As I crept back through the trees, I thought of what Luther said.
Maybe it’ll put you right where you need to be.
Maybe Lilia was here, or Adrianna. Maybe this was the way I got them all back, even if it meant saving the humans and the others, but being captured myself. Maybe that would get me close enough to the ones who had the answers. It was a slim chance, but I had no other plan to get to William, and if I couldn’t get William back, I wanted to be dead anyway. I tried to push that thought from my head. Tried to pretend I didn’t think it, not with a baby on the way. I was supposed to love her. I did love her, didn’t I? Somewhere in me, I knew I did. But right now I couldn’t feel it, and I was afraid it wouldn’t be enough when she was here.
Back at the meeting spot, Luther was nowhere to be seen. I stayed guarded. Loaded a dart. Looked around carefully for any sign of a threat.
I felt a gun to my back, a hand to my mouth, and I stiffened.
“Yer dead,” but the voice belonged to Luther. I swung around with a scowl.
“Keep them eyes and ears open,” he said as he tucked the gun into his pants. “You got to be smart ’round here.”
I nodded as he walked past me and crouched down to get another look at the building.
“Did ya kill ’im?”
“Yes.”
He nodded, but his eyes stayed locked ahead of him. “The two on the right is next. You get the one closest to us an’ I’ll do the one combin’ the outside.”
Again, I crept up from behind.
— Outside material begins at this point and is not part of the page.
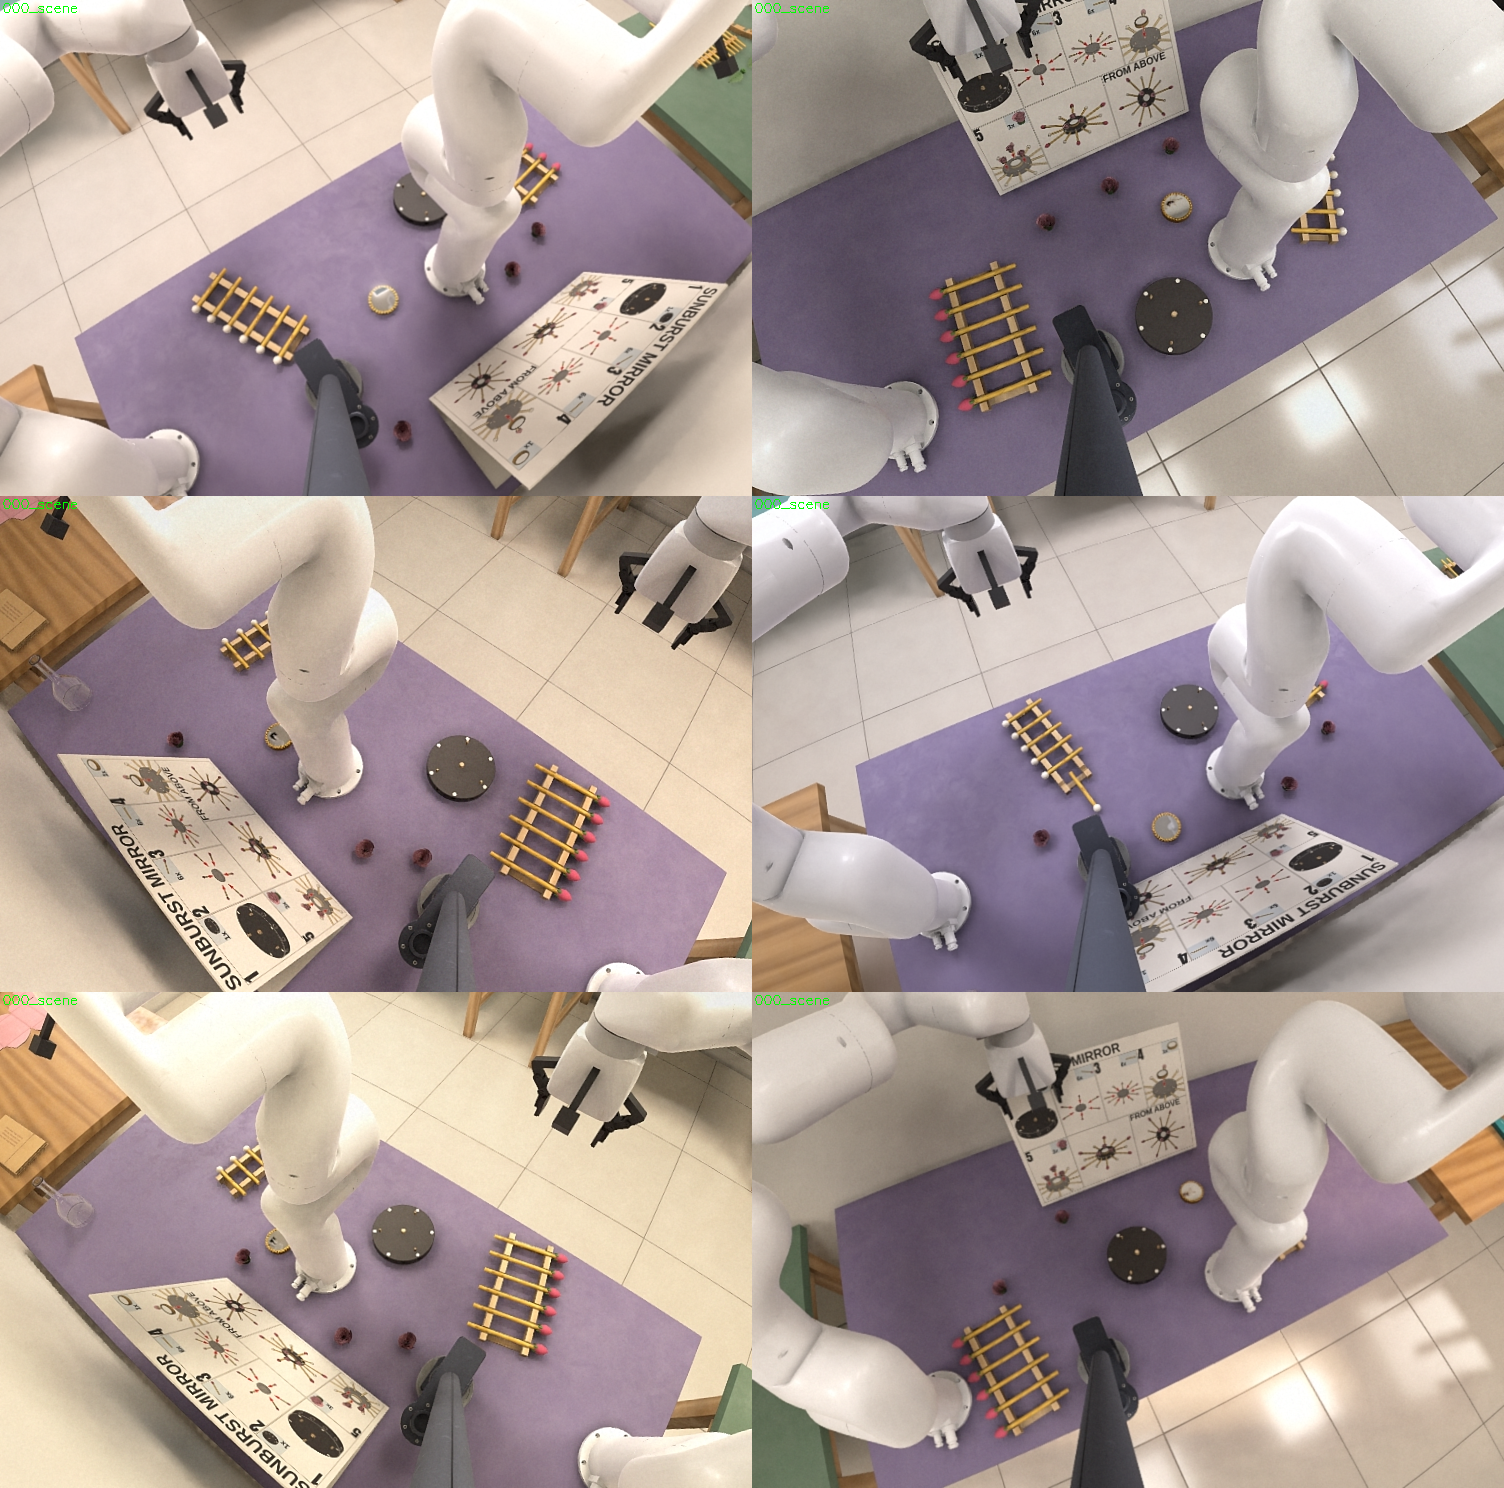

I got close enough that I knew I’d make the shot. My target, a short muscular woman, paced back and forth. She was spinning a knife in the air over her open palm as she walked from one end of the building to the other. My eyes were the only part of me that moved. They followed her as I planned the shot. How far in front of her I’d have to aim, the slope of the hill I was on, what part of the body to target. I’d aim for her back. She’d be out before she had time to turn and throw her knife.
I filled the hollow, loaded the gun, and inhaled, waiting for the man watching the opposite side of the building to be out of sight. The dart flew through the air soundlessly and hit her in the left shoulder. I moved right, slinking low and hiding amidst the sagebrush. After she fell, I knew I had to get her body out of there. My heart raced as I ran toward her on impulse. I pulled her by her hands, straining every muscle I had to drag her into the brush. I knew I shouldn’t, but I looked down into her still open eyes. Dull brown, dead, gone. My shoulders started to shake, and my throat ached with regret. But a man walked around the corner, and I didn’t have time to fall apart.
I recognized him as he leaned against the warehouse wall. I thought he was dead, but apparently William hadn’t killed him that day. He was smoking a cigarette, looking bored, but I knew it was a ruse. He threw fire, and the burning ember was all the spark he needed to burn me like he had before.
Even on this cold night I was sweating. I wiped my damp forehead with my palm. This guy should be easy. I had a reason to kill him, but the sight of him had me flustered. The memory of my scorched back was still fresh. I was shaky and couldn’t hold the dart gun steady. If I missed, it would give me away.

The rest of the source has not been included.